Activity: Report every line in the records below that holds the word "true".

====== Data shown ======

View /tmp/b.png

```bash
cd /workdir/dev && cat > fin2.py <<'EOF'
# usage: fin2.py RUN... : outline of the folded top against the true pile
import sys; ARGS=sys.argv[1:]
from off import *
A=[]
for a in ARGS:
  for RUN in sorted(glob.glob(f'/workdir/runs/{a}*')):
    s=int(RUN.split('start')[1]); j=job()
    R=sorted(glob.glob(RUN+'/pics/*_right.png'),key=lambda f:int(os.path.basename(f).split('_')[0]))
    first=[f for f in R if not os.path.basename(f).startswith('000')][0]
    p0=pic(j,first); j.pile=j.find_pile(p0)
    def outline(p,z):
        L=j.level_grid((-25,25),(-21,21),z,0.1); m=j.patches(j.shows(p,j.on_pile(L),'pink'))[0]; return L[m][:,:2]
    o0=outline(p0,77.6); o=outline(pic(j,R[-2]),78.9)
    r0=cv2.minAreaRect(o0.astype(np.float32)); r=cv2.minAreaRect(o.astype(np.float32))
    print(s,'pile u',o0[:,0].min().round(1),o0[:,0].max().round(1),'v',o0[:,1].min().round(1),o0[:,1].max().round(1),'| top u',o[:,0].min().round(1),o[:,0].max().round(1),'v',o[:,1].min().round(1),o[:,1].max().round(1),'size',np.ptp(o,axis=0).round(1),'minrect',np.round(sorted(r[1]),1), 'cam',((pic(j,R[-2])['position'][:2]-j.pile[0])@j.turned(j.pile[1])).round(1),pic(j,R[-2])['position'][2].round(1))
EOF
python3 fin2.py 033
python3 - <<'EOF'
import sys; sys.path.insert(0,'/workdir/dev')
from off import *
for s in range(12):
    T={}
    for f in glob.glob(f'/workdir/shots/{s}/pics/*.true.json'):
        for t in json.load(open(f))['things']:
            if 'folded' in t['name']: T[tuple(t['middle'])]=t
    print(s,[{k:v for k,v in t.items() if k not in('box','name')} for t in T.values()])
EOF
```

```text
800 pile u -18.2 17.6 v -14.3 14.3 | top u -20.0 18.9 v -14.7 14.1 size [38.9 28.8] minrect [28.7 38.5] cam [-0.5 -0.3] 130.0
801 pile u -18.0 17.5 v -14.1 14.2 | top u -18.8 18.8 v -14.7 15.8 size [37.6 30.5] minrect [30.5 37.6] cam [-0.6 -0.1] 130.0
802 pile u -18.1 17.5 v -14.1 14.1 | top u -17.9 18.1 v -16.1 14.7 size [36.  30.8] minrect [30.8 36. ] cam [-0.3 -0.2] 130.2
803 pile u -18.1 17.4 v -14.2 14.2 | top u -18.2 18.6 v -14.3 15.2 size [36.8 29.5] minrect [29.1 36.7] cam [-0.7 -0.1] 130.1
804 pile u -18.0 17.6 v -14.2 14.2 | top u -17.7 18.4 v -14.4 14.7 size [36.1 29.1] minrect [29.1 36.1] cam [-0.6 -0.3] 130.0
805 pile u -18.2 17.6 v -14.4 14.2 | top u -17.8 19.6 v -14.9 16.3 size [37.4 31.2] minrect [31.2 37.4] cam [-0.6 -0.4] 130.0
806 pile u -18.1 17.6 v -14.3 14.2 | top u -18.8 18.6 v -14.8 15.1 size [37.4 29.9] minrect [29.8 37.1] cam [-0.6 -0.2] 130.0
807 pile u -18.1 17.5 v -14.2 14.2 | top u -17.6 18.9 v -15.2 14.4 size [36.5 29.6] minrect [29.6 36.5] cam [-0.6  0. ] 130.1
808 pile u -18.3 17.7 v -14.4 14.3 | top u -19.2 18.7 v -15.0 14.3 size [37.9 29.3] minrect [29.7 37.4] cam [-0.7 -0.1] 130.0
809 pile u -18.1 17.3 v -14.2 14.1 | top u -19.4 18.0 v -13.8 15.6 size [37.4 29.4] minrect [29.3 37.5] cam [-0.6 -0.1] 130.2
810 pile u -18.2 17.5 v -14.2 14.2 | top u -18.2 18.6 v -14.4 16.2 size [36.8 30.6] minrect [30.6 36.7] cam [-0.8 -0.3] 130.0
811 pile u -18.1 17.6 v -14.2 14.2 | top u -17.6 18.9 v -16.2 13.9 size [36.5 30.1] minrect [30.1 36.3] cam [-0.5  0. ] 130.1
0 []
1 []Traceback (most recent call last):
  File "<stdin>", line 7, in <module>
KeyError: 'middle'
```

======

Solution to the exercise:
# usage: fin2.py RUN... : outline of the folded top against the true pile
    for f in glob.glob(f'/workdir/shots/{s}/pics/*.true.json'):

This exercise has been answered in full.